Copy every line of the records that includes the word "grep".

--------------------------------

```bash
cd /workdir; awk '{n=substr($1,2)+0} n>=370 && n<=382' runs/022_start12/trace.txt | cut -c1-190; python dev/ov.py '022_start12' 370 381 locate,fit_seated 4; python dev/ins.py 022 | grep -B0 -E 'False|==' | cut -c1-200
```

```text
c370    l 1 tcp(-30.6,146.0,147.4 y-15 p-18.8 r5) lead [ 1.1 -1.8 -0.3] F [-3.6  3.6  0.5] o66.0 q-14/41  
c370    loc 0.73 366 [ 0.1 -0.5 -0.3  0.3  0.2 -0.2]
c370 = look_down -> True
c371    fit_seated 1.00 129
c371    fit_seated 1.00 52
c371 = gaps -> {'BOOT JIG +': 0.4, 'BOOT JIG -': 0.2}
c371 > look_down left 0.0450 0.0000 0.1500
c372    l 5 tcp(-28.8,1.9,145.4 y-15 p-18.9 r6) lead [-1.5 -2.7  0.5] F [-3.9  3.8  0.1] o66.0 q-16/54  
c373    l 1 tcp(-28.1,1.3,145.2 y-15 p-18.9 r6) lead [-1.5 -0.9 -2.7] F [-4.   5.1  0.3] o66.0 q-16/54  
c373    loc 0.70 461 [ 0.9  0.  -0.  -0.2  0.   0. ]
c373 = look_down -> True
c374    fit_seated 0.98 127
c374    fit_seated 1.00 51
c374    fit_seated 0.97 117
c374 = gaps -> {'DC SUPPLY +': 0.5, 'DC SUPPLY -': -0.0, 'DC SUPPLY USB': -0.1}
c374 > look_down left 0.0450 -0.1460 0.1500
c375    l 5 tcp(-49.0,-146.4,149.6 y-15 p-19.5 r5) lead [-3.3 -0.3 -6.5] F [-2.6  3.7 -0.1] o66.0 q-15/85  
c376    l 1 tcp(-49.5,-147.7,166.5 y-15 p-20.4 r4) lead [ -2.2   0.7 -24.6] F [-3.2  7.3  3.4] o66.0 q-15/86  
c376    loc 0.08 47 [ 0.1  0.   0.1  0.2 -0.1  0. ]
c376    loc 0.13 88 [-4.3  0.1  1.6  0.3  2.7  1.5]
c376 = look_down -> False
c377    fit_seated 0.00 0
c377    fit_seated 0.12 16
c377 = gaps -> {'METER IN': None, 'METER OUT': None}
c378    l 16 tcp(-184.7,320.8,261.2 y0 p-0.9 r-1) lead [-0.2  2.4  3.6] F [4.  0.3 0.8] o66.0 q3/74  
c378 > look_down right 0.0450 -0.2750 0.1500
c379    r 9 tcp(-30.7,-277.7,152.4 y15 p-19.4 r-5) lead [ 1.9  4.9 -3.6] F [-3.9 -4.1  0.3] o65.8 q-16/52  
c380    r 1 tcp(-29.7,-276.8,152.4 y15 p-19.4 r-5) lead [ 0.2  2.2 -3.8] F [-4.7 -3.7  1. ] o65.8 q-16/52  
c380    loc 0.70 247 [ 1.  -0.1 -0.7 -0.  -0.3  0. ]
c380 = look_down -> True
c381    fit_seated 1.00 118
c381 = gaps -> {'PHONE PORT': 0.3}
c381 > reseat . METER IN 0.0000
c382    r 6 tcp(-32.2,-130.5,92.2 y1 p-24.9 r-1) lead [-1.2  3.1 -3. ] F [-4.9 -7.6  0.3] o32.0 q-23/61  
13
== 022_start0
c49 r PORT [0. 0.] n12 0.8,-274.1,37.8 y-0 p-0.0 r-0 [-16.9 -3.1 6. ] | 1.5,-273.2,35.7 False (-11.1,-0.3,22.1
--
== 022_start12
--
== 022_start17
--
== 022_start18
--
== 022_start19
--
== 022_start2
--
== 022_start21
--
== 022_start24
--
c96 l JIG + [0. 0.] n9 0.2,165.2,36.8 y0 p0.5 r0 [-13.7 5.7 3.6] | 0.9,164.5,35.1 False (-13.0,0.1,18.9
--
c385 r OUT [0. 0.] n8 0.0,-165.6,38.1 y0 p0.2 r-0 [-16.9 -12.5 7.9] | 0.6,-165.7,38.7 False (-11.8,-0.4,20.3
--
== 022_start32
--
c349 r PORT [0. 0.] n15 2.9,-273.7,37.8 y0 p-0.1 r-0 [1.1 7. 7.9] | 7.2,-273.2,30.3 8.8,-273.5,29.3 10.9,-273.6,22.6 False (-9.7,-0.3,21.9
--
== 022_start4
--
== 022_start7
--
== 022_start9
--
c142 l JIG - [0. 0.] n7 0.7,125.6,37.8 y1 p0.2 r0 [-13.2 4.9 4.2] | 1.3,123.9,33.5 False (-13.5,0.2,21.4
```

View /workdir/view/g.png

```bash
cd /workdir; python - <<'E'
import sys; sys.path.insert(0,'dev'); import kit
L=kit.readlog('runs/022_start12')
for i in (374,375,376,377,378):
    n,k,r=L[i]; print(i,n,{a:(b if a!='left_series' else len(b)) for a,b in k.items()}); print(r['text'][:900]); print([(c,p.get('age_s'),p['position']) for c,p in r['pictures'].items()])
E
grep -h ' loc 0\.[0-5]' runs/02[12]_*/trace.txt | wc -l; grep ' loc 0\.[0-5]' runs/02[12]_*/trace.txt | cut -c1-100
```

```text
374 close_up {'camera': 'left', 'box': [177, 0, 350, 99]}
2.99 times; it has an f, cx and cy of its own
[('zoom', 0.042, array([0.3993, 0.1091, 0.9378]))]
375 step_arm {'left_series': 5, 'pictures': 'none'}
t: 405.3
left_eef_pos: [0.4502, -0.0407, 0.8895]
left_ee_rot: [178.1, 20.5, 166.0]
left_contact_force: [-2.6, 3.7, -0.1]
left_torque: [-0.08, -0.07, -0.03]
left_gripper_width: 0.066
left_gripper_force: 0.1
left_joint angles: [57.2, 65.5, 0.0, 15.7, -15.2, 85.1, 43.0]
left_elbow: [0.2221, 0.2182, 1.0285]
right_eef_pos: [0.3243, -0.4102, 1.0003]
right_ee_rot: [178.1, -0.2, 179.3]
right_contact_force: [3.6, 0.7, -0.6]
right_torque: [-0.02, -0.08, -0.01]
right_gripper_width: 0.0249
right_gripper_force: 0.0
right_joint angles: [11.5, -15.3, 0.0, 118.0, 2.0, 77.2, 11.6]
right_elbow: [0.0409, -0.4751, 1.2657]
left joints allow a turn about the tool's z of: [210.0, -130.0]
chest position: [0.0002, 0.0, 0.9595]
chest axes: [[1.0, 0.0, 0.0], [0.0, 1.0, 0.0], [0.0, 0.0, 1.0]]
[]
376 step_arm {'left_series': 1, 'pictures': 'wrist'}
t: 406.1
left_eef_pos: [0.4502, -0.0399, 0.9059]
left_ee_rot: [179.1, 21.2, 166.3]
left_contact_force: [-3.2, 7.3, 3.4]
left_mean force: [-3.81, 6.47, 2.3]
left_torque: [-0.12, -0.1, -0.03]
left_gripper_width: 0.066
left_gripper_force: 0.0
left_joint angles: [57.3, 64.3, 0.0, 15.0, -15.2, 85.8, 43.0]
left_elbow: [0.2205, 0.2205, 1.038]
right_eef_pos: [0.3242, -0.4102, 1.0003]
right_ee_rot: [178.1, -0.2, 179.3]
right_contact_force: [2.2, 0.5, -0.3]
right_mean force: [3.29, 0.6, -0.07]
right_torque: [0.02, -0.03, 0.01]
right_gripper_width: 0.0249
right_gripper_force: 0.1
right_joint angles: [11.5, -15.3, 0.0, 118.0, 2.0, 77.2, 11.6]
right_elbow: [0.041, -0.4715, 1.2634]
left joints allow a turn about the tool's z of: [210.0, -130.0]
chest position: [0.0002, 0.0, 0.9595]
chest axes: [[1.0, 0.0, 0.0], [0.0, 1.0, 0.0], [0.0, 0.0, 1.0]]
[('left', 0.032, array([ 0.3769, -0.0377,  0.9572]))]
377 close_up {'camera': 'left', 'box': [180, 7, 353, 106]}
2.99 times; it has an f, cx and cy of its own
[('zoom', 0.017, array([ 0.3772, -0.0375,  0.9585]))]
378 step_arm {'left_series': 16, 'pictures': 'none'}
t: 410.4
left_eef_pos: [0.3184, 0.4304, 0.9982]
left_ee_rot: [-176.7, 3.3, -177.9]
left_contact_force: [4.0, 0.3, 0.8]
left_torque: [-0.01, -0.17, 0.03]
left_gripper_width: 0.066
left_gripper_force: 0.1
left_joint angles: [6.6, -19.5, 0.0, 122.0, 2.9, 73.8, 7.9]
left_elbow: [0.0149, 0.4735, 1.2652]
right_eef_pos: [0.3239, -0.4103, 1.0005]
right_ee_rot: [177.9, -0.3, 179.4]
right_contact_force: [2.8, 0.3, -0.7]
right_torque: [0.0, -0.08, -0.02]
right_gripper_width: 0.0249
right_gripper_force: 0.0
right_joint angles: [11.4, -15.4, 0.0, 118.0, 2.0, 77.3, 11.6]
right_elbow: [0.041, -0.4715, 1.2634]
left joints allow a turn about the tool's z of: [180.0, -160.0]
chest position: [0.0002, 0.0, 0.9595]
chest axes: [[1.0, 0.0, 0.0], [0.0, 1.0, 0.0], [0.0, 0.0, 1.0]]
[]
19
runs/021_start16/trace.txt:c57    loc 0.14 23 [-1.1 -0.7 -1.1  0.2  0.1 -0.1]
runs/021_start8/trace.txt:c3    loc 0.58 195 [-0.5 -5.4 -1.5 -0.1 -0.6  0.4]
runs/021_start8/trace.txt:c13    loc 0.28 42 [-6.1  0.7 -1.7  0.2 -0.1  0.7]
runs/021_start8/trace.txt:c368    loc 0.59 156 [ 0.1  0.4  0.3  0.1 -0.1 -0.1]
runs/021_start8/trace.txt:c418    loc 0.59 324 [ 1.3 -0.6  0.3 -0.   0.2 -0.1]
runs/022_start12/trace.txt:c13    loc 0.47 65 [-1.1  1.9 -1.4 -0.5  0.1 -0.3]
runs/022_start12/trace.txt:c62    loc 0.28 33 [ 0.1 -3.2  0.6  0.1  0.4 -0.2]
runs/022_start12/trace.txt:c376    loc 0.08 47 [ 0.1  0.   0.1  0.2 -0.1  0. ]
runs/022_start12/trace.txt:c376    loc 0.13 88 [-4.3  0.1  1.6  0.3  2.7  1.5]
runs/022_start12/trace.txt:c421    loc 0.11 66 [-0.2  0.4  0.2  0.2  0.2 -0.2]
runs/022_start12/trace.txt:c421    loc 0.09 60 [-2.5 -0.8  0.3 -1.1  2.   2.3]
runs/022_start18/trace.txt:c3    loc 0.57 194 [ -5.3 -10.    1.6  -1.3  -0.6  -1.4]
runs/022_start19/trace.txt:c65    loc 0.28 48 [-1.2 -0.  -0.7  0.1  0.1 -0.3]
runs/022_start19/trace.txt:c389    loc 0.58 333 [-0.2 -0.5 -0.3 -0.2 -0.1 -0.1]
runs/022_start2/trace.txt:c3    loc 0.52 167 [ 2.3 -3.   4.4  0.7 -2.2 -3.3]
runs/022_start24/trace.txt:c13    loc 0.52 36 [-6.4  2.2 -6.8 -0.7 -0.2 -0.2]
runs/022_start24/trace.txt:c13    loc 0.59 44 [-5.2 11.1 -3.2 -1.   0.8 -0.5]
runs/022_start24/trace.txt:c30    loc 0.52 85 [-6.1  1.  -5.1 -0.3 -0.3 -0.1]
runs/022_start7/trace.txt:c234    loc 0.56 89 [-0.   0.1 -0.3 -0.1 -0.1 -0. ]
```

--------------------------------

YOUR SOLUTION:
cd /workdir; awk '{n=substr($1,2)+0} n>=370 && n<=382' runs/022_start12/trace.txt | cut -c1-190; python dev/ov.py '022_start12' 370 381 locate,fit_seated 4; python dev/ins.py 022 | grep -B0 -E 'False|==' | cut -c1-200
grep -h ' loc 0\.[0-5]' runs/02[12]_*/trace.txt | wc -l; grep ' loc 0\.[0-5]' runs/02[12]_*/trace.txt | cut -c1-100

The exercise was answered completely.